Question: Hutch, conventional wisdom tells us that as we get older and closer to retirement, we should be pushing less toward growth stocks and more into high-yielding stocks, but does that still hold up today?
Give us the bottom line on dividend investing.
Martin Hutchinson: The problem with dividend investing these days is if you invest for dividends alone, it’s too risky and you can’t get a decent return.
But I still have one exception to this, which is a special class of stock, the dividend aristocrat.
Those are companies that have increased dividends every year for 30 years or more. There are about 50 or 60 of those. They make very good heirloom stocks that you leave to your grandchildren because the income, while it’s low, tends to increase.

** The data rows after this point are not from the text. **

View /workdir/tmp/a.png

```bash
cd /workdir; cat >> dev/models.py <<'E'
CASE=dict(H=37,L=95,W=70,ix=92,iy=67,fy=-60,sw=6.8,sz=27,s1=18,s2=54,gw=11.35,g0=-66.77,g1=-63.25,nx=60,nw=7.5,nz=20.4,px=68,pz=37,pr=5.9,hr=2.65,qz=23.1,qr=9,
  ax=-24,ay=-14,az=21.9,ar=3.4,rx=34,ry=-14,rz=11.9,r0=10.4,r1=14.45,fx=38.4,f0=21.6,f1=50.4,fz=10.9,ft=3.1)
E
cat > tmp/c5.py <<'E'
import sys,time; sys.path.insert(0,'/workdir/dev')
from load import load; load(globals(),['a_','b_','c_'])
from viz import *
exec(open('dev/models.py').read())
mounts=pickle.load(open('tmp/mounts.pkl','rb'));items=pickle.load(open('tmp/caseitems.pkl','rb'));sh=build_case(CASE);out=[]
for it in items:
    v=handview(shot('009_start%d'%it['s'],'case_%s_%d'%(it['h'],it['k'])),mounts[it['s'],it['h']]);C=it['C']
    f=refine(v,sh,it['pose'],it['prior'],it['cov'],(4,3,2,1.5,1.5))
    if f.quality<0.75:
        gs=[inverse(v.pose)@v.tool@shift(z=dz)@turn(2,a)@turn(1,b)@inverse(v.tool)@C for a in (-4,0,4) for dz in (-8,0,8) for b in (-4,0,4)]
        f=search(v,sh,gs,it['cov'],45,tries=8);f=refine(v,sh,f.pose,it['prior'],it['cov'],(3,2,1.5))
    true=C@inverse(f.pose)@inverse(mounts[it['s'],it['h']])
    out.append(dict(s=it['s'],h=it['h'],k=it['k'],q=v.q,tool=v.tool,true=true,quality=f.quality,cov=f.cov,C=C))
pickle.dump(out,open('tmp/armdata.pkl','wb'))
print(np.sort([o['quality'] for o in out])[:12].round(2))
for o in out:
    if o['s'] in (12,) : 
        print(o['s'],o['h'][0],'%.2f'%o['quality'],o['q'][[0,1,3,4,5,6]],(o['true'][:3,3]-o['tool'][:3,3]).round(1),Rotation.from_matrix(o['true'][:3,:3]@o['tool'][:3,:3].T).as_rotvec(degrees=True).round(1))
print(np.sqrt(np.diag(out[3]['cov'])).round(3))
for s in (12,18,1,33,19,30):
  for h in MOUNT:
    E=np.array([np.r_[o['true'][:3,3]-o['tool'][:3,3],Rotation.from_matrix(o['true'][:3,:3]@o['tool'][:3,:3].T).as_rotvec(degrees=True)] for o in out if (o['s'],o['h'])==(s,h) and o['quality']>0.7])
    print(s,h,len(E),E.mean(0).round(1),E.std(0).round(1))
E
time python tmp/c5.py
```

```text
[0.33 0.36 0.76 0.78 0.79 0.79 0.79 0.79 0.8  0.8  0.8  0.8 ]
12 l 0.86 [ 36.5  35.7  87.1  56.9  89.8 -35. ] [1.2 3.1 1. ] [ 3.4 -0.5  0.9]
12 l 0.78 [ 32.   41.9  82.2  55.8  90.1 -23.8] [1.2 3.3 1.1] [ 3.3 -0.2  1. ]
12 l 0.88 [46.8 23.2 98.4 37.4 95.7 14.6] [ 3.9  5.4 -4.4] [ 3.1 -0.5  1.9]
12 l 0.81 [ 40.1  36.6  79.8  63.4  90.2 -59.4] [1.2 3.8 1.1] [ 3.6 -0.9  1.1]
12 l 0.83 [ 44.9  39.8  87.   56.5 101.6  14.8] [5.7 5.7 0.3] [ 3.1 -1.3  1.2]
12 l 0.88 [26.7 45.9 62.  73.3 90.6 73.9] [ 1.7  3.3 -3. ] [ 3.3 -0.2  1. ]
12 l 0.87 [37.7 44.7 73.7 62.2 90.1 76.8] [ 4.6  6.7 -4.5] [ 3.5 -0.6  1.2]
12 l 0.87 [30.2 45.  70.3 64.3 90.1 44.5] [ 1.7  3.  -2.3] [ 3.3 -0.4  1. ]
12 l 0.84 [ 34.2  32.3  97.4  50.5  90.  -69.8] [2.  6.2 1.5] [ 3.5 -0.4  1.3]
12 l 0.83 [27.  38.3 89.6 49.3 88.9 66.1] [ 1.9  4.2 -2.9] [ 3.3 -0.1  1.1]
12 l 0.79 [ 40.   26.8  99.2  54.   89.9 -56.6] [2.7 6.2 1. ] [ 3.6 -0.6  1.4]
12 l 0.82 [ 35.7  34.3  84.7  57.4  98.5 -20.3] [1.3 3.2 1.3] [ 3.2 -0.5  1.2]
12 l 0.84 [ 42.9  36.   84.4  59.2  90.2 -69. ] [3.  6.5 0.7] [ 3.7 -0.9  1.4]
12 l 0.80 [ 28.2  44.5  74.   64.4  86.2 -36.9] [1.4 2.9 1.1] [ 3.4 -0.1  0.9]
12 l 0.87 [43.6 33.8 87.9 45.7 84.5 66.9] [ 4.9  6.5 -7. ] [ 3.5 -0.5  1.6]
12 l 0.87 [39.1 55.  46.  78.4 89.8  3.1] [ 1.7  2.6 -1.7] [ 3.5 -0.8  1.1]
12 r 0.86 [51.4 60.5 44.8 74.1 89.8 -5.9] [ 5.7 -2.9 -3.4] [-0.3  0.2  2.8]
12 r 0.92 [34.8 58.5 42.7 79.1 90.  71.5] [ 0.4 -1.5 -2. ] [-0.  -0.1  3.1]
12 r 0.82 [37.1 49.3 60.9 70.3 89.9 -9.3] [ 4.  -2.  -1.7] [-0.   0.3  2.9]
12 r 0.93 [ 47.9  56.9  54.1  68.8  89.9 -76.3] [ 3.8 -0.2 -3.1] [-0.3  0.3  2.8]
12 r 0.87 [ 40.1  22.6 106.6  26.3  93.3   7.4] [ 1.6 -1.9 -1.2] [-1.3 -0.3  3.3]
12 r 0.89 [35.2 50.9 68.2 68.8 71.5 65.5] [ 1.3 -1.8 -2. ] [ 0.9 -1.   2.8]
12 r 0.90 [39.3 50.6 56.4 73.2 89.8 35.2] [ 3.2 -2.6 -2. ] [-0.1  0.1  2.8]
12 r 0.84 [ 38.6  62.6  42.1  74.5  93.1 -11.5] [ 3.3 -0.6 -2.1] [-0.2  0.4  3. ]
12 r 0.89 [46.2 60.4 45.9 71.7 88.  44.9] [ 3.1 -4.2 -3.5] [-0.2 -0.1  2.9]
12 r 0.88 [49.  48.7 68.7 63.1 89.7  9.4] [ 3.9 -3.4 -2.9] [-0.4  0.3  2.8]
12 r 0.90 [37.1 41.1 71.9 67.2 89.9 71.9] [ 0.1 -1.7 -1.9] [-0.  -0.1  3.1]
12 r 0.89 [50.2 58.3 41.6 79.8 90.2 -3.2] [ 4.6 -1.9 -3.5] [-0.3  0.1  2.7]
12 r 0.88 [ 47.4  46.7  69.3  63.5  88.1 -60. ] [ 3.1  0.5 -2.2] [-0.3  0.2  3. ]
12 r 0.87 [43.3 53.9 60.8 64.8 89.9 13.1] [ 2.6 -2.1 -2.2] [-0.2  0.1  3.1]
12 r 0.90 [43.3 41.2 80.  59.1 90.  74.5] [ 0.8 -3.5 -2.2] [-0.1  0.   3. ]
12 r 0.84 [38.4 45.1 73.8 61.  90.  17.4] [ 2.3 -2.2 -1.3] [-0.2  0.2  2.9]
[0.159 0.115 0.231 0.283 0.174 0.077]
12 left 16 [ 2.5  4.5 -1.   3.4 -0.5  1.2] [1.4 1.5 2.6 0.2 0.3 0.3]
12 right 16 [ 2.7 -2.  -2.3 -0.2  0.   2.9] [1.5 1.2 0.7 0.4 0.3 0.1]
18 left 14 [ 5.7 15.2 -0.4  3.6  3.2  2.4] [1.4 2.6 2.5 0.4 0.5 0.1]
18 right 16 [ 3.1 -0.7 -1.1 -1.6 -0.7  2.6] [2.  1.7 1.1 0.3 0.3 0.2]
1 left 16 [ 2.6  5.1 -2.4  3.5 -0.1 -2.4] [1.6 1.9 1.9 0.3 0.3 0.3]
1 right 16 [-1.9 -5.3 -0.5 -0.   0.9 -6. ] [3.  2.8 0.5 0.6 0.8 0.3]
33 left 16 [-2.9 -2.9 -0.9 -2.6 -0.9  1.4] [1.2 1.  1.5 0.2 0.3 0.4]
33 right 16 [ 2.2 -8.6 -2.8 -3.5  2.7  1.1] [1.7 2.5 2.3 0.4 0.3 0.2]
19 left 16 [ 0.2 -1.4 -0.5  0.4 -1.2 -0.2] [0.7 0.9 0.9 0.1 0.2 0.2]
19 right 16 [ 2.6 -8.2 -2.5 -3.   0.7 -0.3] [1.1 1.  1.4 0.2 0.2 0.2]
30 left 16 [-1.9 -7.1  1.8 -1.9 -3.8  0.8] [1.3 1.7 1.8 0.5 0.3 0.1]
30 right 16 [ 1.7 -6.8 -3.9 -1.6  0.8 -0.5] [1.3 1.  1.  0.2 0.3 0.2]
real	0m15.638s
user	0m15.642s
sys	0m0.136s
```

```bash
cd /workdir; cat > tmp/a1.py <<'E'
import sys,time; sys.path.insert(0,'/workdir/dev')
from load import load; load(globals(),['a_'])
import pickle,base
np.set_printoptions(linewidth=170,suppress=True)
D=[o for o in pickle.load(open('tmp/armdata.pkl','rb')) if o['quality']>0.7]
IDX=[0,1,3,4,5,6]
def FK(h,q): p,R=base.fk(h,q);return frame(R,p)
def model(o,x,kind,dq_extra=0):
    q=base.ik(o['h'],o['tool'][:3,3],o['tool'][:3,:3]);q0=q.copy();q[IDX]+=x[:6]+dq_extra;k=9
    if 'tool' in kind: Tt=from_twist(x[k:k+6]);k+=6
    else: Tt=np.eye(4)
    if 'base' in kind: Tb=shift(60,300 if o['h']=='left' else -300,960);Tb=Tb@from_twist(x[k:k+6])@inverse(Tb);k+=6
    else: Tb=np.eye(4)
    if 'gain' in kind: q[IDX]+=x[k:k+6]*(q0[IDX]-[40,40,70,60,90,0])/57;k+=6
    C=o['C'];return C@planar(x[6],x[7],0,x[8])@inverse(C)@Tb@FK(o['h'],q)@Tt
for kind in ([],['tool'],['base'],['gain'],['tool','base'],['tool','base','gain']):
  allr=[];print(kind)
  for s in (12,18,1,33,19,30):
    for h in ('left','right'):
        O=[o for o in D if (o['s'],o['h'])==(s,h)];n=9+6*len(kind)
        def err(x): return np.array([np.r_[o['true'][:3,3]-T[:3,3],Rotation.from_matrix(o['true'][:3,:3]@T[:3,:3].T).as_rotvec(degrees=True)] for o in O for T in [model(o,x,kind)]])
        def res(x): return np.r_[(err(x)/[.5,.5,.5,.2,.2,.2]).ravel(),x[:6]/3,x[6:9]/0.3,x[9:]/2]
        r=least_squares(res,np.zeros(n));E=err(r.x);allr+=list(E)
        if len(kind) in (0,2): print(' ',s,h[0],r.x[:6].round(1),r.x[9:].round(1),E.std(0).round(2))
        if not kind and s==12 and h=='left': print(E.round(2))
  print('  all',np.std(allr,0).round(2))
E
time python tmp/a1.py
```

I’ll give you one good example of this.
There’s a company called Emerson Electric that has increased its dividend every year since 1957 and today yields 3.2%, which doesn’t sound all that much, but if it’s going up every year, pretty soon you’ll find you’ve got 5% or 6%.
The other nice advantage of Emerson Electric is that it’s only had three chief executive officers in the last 63 years as well. It’s on its third since 1954.
There’s a wonderful stability about that company that’s managed out of St. Louis, and at the same time it’s some pretty high-tech stuff, electrical connectors and so on.
You’ve got something there that you really could buy and hold for retirement in the traditional way, but there aren’t many others of those.
Question: Wow, heirloom stocks, Hutch. I love it. Thanks for your time today.
Martin Hutchinson: Great to be with you.
Question: This is Wall Street Daily, signing off.